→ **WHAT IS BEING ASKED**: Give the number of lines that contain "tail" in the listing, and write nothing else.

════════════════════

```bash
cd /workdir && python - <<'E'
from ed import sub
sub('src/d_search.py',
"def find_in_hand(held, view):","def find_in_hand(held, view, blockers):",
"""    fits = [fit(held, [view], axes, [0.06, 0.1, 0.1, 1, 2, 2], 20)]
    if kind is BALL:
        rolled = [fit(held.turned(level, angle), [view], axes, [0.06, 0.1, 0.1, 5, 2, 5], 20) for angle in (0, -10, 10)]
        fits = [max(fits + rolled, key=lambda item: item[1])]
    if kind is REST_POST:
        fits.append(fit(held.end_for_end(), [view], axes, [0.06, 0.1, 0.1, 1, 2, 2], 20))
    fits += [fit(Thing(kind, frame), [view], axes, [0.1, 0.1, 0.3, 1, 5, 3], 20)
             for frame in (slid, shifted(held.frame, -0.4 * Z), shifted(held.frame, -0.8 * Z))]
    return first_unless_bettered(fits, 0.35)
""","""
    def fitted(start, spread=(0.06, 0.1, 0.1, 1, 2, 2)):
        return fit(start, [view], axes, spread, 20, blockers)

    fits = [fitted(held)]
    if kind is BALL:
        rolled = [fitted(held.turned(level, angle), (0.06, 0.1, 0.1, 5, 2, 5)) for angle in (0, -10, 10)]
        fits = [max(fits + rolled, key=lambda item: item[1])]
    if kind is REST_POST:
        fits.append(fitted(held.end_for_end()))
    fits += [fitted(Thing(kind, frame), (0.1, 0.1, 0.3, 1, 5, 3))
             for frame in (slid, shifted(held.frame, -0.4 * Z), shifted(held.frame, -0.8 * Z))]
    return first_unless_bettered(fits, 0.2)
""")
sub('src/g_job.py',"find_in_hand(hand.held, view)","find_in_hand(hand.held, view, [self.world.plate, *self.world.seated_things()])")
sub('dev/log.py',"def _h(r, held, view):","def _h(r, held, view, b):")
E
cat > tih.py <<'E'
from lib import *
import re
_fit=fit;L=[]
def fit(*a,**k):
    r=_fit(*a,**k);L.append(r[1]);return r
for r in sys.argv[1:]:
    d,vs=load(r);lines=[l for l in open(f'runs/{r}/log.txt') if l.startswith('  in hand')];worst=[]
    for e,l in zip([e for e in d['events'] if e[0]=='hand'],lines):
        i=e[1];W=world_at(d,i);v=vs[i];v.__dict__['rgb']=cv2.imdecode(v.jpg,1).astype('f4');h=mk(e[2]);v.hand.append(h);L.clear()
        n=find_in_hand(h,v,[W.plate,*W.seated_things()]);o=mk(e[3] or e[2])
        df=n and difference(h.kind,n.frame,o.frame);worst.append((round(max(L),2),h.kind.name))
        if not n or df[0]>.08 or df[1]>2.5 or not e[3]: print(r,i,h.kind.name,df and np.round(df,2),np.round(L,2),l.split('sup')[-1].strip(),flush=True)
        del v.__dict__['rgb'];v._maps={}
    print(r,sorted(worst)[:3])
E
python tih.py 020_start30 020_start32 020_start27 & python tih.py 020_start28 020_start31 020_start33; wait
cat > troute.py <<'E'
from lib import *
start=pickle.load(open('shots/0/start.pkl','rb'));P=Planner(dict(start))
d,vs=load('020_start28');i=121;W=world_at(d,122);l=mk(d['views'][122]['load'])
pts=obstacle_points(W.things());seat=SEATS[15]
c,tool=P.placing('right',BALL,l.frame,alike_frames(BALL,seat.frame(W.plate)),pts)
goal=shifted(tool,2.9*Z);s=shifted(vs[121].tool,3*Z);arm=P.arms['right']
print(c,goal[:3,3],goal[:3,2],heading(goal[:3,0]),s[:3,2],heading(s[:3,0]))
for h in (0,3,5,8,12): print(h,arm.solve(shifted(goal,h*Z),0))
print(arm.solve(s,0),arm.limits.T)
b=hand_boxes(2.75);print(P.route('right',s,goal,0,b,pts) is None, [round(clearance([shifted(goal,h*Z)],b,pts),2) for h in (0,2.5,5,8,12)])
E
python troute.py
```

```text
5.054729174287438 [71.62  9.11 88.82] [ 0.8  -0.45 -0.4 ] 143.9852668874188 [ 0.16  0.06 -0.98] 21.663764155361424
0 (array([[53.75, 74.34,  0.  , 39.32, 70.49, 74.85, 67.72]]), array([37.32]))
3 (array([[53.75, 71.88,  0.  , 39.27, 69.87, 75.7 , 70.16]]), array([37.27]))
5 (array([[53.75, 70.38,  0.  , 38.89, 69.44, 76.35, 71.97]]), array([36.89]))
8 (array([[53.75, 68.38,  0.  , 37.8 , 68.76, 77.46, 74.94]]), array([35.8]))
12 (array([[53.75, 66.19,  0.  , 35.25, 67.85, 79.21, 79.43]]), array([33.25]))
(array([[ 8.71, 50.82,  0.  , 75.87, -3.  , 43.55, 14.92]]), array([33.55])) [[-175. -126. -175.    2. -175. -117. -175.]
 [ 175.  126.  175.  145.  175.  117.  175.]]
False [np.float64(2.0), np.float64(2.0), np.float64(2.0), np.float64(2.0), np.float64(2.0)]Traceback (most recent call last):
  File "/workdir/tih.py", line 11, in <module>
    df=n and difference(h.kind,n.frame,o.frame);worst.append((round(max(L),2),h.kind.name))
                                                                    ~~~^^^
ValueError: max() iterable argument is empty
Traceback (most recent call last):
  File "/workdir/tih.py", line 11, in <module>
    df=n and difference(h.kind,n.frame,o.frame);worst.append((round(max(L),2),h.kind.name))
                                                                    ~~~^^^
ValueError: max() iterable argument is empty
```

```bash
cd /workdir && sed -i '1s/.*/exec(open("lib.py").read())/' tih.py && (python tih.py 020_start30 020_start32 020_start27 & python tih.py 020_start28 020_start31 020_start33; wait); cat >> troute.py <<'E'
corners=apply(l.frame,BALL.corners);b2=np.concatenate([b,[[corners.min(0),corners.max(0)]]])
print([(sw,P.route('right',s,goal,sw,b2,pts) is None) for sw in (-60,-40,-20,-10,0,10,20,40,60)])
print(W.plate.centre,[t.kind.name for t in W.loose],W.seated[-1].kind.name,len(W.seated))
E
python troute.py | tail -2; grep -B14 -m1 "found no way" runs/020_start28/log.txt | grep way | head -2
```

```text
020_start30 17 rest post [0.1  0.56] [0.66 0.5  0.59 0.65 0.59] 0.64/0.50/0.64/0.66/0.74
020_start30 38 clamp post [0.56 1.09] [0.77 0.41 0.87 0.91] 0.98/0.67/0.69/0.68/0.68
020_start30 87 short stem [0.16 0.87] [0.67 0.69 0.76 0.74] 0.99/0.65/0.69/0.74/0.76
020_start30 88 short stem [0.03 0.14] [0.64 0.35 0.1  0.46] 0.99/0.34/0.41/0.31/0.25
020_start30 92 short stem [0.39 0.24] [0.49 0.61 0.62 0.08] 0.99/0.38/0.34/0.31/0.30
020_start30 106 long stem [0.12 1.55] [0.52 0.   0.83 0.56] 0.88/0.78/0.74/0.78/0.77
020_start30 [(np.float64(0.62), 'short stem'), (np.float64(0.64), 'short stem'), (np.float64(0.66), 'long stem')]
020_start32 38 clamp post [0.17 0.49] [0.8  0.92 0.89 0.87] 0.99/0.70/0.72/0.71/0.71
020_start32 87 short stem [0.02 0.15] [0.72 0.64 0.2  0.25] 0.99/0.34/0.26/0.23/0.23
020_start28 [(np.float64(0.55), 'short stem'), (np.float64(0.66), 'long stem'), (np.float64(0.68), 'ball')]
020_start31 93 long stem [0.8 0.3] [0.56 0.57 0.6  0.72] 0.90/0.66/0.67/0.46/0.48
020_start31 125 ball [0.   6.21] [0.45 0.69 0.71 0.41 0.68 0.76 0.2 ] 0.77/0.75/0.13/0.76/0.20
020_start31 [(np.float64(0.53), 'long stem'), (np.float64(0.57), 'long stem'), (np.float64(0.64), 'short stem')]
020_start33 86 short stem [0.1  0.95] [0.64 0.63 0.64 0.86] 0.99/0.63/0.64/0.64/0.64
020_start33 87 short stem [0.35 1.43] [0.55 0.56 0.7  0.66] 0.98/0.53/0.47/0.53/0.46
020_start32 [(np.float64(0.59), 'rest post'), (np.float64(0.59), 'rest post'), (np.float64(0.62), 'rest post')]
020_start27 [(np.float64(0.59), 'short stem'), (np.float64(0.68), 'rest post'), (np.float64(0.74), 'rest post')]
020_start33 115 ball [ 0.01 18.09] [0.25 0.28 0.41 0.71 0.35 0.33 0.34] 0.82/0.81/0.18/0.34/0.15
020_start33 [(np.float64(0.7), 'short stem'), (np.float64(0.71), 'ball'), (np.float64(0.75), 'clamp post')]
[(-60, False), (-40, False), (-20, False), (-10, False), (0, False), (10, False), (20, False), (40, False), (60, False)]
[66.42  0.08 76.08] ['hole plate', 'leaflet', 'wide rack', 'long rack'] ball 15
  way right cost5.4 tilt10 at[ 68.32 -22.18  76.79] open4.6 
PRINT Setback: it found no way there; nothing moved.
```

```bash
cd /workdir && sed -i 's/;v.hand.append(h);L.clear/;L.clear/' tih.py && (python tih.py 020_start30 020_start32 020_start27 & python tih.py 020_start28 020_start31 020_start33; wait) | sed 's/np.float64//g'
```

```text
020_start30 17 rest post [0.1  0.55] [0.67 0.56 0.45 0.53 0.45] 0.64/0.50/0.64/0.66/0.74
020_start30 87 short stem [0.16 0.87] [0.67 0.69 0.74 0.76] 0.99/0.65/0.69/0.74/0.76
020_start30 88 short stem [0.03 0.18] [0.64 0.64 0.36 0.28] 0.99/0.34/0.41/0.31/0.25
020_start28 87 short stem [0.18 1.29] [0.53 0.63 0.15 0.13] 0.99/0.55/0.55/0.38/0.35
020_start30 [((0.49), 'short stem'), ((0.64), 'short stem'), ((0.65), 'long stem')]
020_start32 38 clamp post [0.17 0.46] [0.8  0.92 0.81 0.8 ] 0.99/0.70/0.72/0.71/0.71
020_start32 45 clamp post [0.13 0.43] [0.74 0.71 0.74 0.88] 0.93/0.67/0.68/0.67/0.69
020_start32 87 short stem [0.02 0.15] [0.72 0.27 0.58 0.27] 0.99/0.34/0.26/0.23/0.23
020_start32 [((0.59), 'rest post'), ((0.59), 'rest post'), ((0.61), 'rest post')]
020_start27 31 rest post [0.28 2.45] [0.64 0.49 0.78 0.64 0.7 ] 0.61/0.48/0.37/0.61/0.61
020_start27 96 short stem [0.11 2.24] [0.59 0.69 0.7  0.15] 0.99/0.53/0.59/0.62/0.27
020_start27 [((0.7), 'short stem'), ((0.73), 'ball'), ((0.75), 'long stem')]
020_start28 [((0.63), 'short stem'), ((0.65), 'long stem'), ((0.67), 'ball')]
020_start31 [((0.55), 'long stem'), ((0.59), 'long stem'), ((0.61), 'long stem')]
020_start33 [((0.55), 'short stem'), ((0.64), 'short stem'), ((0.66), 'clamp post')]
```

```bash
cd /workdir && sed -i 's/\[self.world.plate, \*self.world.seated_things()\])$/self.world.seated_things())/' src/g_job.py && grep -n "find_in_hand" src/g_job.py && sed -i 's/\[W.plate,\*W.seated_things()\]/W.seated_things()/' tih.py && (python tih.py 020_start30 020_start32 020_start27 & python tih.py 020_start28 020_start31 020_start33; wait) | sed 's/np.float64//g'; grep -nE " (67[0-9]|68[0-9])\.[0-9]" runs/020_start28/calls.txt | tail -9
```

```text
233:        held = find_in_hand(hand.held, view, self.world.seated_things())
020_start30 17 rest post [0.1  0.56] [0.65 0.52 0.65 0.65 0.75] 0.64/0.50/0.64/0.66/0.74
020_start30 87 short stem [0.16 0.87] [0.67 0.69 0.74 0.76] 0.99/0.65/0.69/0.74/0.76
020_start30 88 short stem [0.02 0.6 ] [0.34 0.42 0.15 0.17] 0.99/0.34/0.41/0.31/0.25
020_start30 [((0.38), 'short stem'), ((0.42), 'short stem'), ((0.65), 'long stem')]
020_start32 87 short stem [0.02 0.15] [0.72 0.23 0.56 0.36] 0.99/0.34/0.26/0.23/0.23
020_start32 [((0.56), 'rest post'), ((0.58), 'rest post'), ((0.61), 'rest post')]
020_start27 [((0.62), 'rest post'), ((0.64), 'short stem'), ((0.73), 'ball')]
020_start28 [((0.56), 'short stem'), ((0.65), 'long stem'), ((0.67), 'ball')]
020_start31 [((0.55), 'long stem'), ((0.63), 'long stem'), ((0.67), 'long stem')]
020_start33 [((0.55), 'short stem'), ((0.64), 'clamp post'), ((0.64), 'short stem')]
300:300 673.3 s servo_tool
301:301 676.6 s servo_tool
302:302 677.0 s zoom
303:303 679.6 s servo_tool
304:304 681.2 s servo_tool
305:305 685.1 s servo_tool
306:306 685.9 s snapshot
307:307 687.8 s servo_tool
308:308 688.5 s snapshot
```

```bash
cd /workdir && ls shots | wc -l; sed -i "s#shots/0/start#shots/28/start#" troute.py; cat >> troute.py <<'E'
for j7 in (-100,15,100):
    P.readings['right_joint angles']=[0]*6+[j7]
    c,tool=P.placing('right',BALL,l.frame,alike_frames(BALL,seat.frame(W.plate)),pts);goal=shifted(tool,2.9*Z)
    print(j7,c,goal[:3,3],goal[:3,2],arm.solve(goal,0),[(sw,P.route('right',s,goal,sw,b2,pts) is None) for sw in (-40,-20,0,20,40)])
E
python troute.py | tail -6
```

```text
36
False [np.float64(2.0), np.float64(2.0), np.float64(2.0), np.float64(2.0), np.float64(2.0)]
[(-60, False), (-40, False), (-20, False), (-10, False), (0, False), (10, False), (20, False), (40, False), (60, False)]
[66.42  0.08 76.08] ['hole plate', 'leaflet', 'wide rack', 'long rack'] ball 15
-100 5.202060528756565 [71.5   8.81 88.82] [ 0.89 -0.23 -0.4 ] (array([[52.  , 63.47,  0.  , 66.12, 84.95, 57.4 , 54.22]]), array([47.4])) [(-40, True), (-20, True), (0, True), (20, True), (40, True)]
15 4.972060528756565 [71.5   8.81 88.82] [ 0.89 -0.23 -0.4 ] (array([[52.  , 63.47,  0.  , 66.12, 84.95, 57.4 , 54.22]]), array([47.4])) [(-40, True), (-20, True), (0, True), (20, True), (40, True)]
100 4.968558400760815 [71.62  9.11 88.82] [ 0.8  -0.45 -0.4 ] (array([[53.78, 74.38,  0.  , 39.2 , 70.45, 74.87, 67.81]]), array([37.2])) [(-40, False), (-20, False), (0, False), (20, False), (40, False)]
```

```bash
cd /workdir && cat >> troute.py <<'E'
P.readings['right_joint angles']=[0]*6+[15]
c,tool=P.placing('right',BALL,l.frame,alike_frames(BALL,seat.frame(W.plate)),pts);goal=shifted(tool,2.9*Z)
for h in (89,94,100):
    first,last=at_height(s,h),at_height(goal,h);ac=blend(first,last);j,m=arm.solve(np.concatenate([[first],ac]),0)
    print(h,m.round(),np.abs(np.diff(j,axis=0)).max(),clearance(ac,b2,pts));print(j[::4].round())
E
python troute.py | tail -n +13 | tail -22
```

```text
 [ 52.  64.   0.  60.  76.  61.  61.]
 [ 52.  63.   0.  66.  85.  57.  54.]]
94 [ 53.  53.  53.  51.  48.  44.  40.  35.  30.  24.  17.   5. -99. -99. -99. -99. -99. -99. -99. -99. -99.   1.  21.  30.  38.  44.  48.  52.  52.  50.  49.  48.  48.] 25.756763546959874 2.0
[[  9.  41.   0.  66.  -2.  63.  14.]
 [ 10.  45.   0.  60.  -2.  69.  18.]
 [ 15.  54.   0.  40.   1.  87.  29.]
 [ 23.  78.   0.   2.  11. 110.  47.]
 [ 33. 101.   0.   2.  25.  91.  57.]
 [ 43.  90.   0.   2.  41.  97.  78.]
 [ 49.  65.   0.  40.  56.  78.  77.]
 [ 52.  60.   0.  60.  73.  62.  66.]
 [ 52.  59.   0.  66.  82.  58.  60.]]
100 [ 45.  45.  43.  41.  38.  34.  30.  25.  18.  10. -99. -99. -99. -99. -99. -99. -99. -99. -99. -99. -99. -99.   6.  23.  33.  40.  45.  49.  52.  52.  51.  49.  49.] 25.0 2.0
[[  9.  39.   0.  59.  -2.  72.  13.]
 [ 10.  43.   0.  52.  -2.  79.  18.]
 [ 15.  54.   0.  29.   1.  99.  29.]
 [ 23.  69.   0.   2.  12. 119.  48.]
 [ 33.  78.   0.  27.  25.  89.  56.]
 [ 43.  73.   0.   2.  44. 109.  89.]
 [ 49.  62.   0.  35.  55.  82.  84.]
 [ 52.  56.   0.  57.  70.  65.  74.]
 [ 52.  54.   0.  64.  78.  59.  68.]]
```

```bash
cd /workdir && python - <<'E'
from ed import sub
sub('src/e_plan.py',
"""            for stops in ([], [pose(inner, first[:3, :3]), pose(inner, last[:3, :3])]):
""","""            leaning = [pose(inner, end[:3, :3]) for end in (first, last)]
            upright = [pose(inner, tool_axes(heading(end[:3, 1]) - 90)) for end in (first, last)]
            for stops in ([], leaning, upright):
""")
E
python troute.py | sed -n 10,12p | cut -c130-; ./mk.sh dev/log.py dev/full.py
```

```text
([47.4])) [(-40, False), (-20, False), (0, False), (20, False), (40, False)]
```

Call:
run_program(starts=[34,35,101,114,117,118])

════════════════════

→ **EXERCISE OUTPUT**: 4